Family disintegration and portrayals of violence in the media are the two leading causes of an “epidemic of violence’’ in public schools, school district leaders say in a report released last week.
Eighty-two percent of the 720 districts surveyed for the study reported that violence in their schools had increased in the past five years.
The report by the National School Boards Association was issued amid heightened attention to violence in the United States by government leaders and the news media. It follows two other studies on youth and school violence that were released last month.
Violence is no longer confined to urban schools but is increasingly found in rural and suburban districts, the N.S.B.A. report says.
Seventy-eight percent of the districts surveyed said student-on-student assaults were the most frequent form of violence, and 28 percent of the districts reported student attacks on teachers.
The school board members surveyed said such violent behavior begins at home. Seventy-seven percent of the districts cited family poverty and a lack of supervision of children in upper-income families as the primary causes of violence in schools. Sixty percent of the respondents blamed violence in the media and in song lyrics.

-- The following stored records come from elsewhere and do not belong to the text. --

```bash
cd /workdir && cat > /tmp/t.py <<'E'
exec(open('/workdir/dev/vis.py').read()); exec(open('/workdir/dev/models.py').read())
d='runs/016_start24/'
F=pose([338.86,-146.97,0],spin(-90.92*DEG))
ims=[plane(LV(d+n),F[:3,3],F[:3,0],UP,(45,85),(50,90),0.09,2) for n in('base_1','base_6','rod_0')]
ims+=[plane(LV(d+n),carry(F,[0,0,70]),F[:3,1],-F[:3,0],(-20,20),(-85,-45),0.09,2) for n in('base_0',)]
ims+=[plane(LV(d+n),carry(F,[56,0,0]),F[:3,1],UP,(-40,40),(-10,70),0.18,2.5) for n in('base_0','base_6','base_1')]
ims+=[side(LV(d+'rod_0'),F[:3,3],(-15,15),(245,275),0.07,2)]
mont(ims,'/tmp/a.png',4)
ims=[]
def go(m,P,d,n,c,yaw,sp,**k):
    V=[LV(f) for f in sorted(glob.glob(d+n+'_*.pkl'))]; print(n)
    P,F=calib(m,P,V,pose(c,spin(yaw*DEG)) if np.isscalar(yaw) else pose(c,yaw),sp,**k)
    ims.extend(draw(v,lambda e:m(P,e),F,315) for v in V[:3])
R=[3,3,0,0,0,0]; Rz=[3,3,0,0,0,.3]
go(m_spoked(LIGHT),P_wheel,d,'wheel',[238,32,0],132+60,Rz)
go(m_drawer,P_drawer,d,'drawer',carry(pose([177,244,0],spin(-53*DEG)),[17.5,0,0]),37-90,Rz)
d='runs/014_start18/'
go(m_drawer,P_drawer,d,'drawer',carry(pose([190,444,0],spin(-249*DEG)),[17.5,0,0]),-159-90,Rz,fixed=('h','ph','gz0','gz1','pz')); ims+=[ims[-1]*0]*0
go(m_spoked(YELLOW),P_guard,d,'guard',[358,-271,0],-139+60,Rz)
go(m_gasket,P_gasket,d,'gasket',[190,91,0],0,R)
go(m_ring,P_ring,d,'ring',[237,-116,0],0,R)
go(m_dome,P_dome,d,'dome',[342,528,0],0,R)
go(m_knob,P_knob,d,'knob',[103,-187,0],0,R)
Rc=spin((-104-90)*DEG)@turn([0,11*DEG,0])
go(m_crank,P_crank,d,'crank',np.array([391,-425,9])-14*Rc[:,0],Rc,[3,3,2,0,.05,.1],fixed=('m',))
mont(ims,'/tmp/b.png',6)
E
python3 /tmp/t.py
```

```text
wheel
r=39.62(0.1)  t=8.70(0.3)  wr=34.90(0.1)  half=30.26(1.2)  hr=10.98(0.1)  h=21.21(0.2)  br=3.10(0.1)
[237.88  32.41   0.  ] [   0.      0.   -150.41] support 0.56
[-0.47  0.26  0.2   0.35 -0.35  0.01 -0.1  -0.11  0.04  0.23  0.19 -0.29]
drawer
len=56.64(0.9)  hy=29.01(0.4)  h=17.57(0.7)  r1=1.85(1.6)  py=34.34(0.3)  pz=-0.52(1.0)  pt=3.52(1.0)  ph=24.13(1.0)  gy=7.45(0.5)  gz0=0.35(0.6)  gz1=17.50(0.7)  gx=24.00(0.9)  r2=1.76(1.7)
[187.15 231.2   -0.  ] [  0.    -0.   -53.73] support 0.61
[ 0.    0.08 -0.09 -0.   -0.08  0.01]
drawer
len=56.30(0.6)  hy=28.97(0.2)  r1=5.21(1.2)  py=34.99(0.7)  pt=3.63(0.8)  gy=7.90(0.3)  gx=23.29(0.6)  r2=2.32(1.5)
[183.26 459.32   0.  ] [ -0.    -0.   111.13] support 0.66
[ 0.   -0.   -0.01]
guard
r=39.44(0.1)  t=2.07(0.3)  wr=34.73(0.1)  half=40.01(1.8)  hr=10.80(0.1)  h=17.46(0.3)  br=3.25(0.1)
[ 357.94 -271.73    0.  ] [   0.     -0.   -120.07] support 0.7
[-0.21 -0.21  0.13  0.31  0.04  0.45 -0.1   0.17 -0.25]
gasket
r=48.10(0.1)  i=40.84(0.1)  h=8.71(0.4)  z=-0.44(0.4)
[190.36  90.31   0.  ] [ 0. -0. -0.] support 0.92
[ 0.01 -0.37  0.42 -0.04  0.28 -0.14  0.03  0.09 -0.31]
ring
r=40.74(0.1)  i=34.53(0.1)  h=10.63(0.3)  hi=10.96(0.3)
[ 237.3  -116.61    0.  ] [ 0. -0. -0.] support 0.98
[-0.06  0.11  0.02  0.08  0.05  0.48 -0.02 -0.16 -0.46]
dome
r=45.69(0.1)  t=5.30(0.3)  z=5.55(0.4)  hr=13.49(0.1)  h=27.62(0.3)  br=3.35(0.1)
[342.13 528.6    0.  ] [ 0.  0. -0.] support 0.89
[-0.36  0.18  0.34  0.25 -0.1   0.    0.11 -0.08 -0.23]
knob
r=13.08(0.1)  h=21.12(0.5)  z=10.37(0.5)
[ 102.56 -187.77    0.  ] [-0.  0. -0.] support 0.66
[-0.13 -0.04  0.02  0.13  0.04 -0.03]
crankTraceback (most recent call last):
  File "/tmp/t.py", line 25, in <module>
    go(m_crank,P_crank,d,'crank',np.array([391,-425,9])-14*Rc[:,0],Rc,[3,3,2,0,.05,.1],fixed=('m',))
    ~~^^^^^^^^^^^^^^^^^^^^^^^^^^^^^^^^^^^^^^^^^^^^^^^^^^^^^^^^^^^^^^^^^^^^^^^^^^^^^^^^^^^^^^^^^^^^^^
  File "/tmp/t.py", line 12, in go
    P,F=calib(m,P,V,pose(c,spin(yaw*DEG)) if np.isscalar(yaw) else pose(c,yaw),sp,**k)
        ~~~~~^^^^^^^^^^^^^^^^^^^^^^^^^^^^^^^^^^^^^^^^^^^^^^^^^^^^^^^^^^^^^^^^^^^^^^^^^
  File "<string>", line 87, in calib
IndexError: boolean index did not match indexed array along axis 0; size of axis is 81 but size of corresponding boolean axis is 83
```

“What’s happening inside families that is negative is playing out in the classroom,’' said Michael Resnick, an associate executive director of the N.S.B.A. Schools must work with federal and state governments, parents’ groups, and the media to find solutions, he said.
The study outlines several methods that districts are using to combat violence in and around schools. Seventy-eight percent of the districts surveyed use student suspensions, 70 percent work with social agencies, and 60 percent train their staffs in conflict resolution. Twenty-four percent of the districts send trained dogs into the schools to find drugs, 15 percent use metal detectors to search for weapons, and 11 percent use closed-circuit-television cameras on school buses.
Gun Access Easy
Access to weapons can also play a large part in fueling school violence, a U.S. Justice Department study released last month says.
Thirty-five percent of male high school students in crime-ridden urban neighborhoods said they carry a gun, and 22 percent of those students reported owning a gun, the survey found.
The study was based on interviews with 758 male students in 10 inner-city high schools and 835 male juveniles who were incarcerated for serious offenses in six correctional facilities in four states.
The majority of the students and inmates reported that “self-protection in a hostile and violent world’’ was the chief reason they carried a weapon.
Forty-five percent of the students reported that they had been threatened with a gun or had been shot “on the way to or from school’’ within the past few years.
A few of the students said they had stolen their weapons, but most said they bought them through legitimate sources, or borrowed a gun from a family member or friend.
Teachers Surveyed
While the problem of school violence is significant across the country, it tends to disproportionately affect low-achieving schools, and those with large minority populations, according to a survey of teachers also released last month.
Over all, 77 percent of the public school teachers responding said they feel “very safe’’ when they are in or around their schools. But among those teachers who rate their schools’ quality of education as “fair or poor,’' only 44 percent feel safe. Sixty-one percent of teachers in schools with a majority of minority students feel safe, according to the survey, which was conducted by the Metropolitan Life Insurance Company.
The report is based on interviews with 1,000 12th-grade teachers, 1,180 3rd- to 12th-grade students, and 100 police-department officials in the 50 states.
It found that students generally feel less safe than teachers and that students with lower grades feel more vulnerable at school than their higher-achieving peers.